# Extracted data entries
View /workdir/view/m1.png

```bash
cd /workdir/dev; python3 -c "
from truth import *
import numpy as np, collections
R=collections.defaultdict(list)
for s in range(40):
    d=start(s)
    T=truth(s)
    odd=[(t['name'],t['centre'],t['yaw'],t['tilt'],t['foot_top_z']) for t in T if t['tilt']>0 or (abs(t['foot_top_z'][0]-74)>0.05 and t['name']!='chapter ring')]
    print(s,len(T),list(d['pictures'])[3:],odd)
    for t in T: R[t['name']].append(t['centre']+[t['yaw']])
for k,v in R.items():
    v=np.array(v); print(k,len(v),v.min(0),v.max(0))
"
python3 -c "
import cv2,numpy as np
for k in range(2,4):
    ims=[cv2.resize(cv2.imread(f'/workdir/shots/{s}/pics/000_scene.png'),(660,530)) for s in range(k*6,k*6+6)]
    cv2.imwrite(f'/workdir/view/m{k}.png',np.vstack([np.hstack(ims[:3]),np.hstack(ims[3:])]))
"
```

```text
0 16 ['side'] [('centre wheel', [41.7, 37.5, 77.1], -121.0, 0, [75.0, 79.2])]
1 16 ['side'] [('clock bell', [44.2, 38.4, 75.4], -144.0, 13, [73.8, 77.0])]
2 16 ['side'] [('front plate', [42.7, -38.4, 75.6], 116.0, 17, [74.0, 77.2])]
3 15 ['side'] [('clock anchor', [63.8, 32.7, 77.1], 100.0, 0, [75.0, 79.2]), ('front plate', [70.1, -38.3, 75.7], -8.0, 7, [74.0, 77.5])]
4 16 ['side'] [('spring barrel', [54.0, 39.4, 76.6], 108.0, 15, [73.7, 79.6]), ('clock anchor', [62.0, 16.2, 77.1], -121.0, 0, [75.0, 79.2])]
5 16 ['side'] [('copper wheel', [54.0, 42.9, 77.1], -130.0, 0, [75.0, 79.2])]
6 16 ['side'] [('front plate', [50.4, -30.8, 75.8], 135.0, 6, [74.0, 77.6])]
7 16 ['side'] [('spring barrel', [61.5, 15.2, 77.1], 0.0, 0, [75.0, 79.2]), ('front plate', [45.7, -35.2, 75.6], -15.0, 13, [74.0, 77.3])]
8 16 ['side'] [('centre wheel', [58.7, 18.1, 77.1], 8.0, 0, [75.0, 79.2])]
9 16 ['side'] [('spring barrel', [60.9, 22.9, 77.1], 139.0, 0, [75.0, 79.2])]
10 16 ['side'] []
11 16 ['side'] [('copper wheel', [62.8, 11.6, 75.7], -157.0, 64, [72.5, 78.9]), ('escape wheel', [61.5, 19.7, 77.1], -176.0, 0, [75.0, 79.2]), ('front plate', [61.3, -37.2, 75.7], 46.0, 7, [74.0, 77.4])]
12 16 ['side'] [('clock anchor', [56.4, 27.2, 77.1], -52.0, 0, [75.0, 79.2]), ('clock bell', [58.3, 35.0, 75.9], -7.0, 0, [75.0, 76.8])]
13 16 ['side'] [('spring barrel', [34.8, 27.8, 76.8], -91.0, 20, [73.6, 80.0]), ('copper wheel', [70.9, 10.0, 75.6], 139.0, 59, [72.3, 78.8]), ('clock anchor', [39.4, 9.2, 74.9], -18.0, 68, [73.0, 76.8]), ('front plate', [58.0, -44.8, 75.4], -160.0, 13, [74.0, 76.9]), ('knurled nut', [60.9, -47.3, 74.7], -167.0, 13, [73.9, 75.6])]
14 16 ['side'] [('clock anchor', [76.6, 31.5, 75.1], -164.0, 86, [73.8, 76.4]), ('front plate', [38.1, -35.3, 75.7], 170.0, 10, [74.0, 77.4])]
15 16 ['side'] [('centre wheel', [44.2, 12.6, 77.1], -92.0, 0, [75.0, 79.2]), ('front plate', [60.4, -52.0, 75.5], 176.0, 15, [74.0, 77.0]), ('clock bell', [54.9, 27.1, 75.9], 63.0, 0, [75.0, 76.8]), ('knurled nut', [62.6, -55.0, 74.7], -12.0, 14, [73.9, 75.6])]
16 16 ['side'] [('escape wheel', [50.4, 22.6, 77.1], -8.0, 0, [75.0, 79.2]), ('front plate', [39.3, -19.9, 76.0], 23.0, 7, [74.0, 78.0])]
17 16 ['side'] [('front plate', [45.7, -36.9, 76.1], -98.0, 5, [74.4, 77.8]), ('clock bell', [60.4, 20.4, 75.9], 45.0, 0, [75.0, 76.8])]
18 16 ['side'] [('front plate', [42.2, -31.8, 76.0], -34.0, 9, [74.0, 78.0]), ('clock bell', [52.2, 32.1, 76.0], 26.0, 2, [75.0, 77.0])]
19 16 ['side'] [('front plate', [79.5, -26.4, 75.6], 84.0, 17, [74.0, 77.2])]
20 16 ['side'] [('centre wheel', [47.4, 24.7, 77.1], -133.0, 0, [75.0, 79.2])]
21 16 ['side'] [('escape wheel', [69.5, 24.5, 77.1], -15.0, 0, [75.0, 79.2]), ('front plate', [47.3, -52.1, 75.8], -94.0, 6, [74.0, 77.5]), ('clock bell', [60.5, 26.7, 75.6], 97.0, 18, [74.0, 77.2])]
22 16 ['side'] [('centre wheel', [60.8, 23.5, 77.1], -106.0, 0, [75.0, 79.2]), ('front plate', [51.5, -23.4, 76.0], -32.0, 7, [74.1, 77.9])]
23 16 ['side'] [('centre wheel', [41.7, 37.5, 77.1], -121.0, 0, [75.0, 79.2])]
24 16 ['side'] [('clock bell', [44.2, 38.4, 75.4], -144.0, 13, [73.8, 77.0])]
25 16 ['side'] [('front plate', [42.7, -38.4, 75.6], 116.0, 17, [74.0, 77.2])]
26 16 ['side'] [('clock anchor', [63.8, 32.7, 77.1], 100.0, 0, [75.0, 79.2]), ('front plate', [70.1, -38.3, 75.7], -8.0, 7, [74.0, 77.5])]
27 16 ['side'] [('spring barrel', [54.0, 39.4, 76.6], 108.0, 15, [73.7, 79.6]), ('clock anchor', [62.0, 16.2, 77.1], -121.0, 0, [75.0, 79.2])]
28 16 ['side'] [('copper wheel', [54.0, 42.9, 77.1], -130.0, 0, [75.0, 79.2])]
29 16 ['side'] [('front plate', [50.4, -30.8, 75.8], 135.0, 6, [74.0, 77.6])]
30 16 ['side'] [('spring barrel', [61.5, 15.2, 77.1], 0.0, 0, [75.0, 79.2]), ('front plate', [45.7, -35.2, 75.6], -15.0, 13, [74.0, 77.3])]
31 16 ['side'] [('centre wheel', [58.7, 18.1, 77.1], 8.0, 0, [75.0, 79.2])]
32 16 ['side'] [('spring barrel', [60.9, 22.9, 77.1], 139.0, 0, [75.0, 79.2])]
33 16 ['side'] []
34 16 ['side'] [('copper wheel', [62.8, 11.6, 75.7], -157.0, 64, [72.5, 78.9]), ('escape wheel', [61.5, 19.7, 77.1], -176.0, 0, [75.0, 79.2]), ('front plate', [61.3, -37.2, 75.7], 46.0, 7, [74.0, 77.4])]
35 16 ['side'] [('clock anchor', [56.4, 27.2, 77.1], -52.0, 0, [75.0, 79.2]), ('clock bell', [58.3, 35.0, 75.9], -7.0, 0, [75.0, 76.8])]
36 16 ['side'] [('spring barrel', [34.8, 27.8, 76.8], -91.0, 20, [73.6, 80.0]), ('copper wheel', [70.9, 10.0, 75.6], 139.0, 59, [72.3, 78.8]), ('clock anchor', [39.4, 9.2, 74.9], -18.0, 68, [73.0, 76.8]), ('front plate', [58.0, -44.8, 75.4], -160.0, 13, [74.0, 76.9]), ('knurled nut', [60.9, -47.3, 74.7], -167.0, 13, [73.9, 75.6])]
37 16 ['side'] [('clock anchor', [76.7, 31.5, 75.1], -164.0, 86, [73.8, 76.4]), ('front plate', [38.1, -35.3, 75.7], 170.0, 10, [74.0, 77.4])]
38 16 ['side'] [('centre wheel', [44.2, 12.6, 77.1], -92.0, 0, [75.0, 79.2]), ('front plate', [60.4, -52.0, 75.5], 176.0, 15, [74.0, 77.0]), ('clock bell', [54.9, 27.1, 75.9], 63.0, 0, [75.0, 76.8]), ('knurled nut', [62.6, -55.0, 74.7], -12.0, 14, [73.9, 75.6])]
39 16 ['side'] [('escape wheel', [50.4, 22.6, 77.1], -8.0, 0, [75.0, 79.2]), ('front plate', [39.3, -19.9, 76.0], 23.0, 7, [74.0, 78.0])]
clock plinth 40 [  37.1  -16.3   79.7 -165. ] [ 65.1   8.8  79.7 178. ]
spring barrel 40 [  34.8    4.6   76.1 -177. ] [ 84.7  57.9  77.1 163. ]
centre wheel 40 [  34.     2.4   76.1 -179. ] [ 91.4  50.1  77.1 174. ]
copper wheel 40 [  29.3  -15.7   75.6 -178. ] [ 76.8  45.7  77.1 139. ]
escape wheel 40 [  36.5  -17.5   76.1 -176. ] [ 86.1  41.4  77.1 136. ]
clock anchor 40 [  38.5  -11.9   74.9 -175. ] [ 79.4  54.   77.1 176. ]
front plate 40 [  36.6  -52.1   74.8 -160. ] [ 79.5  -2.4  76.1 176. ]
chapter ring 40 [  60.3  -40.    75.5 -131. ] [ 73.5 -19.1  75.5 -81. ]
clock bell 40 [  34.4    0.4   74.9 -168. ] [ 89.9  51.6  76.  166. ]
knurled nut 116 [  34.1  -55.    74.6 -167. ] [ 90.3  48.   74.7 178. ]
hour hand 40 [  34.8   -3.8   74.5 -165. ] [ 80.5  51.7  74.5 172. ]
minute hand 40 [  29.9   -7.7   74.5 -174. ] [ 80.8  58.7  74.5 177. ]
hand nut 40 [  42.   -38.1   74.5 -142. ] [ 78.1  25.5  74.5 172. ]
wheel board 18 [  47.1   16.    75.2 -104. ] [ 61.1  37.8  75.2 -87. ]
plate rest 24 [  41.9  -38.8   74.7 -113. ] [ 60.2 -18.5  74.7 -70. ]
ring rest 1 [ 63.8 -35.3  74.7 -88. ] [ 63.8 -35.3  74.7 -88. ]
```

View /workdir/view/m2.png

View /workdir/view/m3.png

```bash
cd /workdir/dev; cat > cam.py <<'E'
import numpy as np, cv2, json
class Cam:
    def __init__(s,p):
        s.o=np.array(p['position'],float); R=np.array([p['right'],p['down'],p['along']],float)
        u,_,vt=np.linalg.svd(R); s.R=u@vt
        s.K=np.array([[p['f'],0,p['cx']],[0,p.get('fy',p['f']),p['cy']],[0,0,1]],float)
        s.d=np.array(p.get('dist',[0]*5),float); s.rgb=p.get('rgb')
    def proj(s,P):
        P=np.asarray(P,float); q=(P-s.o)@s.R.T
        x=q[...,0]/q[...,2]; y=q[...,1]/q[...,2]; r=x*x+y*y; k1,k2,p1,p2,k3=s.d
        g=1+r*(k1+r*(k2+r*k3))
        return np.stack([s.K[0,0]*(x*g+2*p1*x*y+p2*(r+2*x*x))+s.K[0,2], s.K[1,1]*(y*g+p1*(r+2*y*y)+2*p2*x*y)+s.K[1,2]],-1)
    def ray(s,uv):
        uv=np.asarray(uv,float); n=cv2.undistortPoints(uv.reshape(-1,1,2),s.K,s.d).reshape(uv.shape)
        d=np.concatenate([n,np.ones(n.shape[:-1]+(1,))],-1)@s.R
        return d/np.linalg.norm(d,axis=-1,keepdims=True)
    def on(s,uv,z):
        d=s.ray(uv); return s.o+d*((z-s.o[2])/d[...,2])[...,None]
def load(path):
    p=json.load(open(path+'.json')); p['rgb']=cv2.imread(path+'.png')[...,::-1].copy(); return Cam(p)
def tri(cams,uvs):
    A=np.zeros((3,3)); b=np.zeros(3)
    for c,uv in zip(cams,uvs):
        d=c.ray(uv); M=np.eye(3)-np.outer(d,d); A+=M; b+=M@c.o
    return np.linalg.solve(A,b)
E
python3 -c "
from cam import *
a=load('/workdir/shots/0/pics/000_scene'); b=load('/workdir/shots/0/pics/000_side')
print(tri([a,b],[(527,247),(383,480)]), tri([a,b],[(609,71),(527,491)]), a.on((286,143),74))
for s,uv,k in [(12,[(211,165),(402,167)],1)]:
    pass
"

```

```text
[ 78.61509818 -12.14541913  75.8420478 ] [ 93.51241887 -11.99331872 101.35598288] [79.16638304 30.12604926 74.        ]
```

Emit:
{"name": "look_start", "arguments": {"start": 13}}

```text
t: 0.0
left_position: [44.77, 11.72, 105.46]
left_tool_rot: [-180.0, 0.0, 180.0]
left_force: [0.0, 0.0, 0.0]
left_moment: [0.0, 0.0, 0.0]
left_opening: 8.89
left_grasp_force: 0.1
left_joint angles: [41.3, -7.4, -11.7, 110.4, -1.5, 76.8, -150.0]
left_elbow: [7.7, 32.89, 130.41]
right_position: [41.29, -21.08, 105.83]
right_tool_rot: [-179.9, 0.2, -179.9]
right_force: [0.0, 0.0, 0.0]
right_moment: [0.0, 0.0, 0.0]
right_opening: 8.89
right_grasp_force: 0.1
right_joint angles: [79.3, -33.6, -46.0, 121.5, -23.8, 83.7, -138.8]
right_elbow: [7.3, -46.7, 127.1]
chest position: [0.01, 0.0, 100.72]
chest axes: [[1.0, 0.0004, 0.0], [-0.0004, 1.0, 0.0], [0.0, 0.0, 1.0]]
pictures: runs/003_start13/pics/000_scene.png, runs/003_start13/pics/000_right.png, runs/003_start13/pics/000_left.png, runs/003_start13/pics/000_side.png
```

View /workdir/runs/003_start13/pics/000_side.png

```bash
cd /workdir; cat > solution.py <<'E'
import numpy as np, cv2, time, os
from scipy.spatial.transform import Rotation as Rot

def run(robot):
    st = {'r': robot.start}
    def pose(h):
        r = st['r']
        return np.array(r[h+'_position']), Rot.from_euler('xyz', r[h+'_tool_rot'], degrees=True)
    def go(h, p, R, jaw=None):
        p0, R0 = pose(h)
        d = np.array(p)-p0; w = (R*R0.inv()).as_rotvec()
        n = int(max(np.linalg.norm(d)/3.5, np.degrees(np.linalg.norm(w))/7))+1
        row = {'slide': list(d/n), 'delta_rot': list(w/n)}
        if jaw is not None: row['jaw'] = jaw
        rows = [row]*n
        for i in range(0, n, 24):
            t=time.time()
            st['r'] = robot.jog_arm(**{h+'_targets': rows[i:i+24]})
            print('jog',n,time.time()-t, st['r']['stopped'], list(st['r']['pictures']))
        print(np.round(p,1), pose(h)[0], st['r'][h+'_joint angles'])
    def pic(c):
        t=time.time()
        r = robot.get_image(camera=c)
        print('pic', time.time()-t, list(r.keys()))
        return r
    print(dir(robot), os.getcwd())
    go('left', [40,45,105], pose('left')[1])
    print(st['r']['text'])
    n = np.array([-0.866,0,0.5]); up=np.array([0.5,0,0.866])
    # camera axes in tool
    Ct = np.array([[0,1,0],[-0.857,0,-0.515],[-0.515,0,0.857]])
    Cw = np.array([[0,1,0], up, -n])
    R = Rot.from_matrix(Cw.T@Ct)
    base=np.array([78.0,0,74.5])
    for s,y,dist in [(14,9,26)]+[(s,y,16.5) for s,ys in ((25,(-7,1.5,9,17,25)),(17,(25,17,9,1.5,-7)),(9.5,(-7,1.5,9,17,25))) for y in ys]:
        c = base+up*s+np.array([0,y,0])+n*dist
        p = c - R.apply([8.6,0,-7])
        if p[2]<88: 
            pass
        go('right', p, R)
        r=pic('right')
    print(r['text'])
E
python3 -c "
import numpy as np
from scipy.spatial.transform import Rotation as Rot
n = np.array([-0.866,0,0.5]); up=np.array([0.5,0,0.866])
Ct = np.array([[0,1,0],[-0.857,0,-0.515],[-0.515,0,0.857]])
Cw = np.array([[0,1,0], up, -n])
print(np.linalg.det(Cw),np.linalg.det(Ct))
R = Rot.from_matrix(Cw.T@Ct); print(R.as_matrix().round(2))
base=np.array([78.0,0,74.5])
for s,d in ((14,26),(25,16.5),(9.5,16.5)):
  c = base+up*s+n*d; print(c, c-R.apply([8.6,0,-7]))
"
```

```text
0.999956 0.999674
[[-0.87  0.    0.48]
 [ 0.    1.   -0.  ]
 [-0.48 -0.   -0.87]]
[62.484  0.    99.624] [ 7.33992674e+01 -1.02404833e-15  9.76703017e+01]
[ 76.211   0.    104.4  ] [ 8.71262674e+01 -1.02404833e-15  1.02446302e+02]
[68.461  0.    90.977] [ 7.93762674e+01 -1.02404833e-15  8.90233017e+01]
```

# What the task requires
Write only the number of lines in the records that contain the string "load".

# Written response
3